AI Sentiment: Cautiously Bullish
Reason: Despite challenges such as power shortages, Covid-19 restrictions and a slowdown in retail sales, China's factory output and fixed-asset investments have increased, surpassing analysts' expectations. The country is taking steps to boost its economy and is on track to meet its economic growth target for the year.



In November, the factory output in China accelerated, overcoming the power shortages that had previously slowed down industrial production. However, the retail sales growth was slower than anticipated, indicating that domestic consumption continues to be a drag on the world's second-largest economy.

As per the National Bureau of Statistics (NBS), the industrial production grew by 3.8% in November from a year earlier, faster than the 3.5% increase in October. This exceeded the analysts' expectations of a 3.7% rise. Despite the earlier disruptions caused by power shortages and Covid-19 related restrictions, the Chinese factories have been gradually ramping up their production.

However, the retail sales in the country grew by 3.9% in November year-on-year, slower than the 4.9% increase in October and falling short of the expected growth of 5.5%. This underscores the challenge faced by China in boosting domestic consumption - a key driver for economic growth.

On the brighter side, the NBS data also revealed that China's fixed-asset investment, a key driver of economic growth, increased by 5.2% in the first eleven months of the year, surpassing the forecasted 5.1% growth. The real estate investment, however, slowed down due to the recent regulatory crackdown.

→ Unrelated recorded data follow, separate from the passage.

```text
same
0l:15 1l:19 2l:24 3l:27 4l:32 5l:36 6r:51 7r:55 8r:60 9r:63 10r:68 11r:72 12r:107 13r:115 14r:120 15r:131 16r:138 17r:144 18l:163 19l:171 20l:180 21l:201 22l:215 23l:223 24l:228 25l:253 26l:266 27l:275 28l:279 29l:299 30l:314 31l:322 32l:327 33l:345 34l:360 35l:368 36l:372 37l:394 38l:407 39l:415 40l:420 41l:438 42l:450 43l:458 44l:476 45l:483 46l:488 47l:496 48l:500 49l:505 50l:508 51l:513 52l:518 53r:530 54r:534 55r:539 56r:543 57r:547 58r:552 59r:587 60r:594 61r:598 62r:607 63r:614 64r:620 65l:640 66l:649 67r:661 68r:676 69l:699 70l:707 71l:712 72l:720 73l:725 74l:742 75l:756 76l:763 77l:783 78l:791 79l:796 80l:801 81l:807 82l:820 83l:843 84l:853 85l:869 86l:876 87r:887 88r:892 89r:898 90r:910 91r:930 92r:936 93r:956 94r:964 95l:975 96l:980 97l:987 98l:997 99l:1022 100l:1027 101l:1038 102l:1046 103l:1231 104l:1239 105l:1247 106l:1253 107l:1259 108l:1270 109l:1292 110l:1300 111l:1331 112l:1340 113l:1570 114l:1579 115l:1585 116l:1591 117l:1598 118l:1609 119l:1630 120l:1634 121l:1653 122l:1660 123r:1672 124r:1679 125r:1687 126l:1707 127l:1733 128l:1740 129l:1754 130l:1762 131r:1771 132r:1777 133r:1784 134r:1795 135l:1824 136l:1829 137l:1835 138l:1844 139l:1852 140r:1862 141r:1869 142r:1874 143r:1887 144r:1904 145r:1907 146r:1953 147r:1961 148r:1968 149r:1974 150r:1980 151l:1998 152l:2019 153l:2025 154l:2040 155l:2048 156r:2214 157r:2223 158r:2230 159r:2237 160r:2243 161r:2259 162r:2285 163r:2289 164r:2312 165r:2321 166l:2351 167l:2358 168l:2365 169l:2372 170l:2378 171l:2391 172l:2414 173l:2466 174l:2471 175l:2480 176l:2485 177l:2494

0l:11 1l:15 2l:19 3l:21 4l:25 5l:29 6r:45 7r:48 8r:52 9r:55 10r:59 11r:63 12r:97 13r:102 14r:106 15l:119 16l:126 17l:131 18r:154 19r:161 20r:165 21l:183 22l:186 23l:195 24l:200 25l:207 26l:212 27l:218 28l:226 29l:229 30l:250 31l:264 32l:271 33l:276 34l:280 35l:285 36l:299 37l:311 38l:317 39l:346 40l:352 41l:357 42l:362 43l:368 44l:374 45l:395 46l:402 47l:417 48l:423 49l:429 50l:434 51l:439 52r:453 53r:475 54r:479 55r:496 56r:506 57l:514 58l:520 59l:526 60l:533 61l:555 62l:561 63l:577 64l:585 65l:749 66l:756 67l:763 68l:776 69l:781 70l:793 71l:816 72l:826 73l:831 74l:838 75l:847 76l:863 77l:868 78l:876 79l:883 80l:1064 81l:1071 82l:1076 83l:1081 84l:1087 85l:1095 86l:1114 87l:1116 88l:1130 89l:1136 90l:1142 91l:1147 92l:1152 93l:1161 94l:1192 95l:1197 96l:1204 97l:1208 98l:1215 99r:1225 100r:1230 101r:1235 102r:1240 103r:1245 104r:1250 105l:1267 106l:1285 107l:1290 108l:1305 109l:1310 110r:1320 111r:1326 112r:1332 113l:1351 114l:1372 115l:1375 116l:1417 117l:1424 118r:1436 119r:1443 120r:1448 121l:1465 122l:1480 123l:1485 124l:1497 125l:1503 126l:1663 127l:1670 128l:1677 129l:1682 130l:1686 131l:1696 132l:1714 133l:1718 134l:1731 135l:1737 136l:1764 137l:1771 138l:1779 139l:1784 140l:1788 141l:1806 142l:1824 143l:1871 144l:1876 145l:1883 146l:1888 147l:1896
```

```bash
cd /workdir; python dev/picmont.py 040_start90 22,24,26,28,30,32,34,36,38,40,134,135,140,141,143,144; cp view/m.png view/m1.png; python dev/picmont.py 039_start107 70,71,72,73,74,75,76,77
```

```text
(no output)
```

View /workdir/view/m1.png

In order to achieve its economic growth target for the year, China has been taking steps such as easing monetary policy, boosting bank lending, and increasing local government bond issuance to fund infrastructure projects. The country is also focusing on boosting domestic demand and reducing its dependence on exports.

However, the economic recovery remains uneven due to a range of factors such as the global supply chain disruptions, the property market downturn, and the potential impact of the new Omicron variant of the coronavirus. Despite these challenges, China is still on track to meet its economic growth target for the year.